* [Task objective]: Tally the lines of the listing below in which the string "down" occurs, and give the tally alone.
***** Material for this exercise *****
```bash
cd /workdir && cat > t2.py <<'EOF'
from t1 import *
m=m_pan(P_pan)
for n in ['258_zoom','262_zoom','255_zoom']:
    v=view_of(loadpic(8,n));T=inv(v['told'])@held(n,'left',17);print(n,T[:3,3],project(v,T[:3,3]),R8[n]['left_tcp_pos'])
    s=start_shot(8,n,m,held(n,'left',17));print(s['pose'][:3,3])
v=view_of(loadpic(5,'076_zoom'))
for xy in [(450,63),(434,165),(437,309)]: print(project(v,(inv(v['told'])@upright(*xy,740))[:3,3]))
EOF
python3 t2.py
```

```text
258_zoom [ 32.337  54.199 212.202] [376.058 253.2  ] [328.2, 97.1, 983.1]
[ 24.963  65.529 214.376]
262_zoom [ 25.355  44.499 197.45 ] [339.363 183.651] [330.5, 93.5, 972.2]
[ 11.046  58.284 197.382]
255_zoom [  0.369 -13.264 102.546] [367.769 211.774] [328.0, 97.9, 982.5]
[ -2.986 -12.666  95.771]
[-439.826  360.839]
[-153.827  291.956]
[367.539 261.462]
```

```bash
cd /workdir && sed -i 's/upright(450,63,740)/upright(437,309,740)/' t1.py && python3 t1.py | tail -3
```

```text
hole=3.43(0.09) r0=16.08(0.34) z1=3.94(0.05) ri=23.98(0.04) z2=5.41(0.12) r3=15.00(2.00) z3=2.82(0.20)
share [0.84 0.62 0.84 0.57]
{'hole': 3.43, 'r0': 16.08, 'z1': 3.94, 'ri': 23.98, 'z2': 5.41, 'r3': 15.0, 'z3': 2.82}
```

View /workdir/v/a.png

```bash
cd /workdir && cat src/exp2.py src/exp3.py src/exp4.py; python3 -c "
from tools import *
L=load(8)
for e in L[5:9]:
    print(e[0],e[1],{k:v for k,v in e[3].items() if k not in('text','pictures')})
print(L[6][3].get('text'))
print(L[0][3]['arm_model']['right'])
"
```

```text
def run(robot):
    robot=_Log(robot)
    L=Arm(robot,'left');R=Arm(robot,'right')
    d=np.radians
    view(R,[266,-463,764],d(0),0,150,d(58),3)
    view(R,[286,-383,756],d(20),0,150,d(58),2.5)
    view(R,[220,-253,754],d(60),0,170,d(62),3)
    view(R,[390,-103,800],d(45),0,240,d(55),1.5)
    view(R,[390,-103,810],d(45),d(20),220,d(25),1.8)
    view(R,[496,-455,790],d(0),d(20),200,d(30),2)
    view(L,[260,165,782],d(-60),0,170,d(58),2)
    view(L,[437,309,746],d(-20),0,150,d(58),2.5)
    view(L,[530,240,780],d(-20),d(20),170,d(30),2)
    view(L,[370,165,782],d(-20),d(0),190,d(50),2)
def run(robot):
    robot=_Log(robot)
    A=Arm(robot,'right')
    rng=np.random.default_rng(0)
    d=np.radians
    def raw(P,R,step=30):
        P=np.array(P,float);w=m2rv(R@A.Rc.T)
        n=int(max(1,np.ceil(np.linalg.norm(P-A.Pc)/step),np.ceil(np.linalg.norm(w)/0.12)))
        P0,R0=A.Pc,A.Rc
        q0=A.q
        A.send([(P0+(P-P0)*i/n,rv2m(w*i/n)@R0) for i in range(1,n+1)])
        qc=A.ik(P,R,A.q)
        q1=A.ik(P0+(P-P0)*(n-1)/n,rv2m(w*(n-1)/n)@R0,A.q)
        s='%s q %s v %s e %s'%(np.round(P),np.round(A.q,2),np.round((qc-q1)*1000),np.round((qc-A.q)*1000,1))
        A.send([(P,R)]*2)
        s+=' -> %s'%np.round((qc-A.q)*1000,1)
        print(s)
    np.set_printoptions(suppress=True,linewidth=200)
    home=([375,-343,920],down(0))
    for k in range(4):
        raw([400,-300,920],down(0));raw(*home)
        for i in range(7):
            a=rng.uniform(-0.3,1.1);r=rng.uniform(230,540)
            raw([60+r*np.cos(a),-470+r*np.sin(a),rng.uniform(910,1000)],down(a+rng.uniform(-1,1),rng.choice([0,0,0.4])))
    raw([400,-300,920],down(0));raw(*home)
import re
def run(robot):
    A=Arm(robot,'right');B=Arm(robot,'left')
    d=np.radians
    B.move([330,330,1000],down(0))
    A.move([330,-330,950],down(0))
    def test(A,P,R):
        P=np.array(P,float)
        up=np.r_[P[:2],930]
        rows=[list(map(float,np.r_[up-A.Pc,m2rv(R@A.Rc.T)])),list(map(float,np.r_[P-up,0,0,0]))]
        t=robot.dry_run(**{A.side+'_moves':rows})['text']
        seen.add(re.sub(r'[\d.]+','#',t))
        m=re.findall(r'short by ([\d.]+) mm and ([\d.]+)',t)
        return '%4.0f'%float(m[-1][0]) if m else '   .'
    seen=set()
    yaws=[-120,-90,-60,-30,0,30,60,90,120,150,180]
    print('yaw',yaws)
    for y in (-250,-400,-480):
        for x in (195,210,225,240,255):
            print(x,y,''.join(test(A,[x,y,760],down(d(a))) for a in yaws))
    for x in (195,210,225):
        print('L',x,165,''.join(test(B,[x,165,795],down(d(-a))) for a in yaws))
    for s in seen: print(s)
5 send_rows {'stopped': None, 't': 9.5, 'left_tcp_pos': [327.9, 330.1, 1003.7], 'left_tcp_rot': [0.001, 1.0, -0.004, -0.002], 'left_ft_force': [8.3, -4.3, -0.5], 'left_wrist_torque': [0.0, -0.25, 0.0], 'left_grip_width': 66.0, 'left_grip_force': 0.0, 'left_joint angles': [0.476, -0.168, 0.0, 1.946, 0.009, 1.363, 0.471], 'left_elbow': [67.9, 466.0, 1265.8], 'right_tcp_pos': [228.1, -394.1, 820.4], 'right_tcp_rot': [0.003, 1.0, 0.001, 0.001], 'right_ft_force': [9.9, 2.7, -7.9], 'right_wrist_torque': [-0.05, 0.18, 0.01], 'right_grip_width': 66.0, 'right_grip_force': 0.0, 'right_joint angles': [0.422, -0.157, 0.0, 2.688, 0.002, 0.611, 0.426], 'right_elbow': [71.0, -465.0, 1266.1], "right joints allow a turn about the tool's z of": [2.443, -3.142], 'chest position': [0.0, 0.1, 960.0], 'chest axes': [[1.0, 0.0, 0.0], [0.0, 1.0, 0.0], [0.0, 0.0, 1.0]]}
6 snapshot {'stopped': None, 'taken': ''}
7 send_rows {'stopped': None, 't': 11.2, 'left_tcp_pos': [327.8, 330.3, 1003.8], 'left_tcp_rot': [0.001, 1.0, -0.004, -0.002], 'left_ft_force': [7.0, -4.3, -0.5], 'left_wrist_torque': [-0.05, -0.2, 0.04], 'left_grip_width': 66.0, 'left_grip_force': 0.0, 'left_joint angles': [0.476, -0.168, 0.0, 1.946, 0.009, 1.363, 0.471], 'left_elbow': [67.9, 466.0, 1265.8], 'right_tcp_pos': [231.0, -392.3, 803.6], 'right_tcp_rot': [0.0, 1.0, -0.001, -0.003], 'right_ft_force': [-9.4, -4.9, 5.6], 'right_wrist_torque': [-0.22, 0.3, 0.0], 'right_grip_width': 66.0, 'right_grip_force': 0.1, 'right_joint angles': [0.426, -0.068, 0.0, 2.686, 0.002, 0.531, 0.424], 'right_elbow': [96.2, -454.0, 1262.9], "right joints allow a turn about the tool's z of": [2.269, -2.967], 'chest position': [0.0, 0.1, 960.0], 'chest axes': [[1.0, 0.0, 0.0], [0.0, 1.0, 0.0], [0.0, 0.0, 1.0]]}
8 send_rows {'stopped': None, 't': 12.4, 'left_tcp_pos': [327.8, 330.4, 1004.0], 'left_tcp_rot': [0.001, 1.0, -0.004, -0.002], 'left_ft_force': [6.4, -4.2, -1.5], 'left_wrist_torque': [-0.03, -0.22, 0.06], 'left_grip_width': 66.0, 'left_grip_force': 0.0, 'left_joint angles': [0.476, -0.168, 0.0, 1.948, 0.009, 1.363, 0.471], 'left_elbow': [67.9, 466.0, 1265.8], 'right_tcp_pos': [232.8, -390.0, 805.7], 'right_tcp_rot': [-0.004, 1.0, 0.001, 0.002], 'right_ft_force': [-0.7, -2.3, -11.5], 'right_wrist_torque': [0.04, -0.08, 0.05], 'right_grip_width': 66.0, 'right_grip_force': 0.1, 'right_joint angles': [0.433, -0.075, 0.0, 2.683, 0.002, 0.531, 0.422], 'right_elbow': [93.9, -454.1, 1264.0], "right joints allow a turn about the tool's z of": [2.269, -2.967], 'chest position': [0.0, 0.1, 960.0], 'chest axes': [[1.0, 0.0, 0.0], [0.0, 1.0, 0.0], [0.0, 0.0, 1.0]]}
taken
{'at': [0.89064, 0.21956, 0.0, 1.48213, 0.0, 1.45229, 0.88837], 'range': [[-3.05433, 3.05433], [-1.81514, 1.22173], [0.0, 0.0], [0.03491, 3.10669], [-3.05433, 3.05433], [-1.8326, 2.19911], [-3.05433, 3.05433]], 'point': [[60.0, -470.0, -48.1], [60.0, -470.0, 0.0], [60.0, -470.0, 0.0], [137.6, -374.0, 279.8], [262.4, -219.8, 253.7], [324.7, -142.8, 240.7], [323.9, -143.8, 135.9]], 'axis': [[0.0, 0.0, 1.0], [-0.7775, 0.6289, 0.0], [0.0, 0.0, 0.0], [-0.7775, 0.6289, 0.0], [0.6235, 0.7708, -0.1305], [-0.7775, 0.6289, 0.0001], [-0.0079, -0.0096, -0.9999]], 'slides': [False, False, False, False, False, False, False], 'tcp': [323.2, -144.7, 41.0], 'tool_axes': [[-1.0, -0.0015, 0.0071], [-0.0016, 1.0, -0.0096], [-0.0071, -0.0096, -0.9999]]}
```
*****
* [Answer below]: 8